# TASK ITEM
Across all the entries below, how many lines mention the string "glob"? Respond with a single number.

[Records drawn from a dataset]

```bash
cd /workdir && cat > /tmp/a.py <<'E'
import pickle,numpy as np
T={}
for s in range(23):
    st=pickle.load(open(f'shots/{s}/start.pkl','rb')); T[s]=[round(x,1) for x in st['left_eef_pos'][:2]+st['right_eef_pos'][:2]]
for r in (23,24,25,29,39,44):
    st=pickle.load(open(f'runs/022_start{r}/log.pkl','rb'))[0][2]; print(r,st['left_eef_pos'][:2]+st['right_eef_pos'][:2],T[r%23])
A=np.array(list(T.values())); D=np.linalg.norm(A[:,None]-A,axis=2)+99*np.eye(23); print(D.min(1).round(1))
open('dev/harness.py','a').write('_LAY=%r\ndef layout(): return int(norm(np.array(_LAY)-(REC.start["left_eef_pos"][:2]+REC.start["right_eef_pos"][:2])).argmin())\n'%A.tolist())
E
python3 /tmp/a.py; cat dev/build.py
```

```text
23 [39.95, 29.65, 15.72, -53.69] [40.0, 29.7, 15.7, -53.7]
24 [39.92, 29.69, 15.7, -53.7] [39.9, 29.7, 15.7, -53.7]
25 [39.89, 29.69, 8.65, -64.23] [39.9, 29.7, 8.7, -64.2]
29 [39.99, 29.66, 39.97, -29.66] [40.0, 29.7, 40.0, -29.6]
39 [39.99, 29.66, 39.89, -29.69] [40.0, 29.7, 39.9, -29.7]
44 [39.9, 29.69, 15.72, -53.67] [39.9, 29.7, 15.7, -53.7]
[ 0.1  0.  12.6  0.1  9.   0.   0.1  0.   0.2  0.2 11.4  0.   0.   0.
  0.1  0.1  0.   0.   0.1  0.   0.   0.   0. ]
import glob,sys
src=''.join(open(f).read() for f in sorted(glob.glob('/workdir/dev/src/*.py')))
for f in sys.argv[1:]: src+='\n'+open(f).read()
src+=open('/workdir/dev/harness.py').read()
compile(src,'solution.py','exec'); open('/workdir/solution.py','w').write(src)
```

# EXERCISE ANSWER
2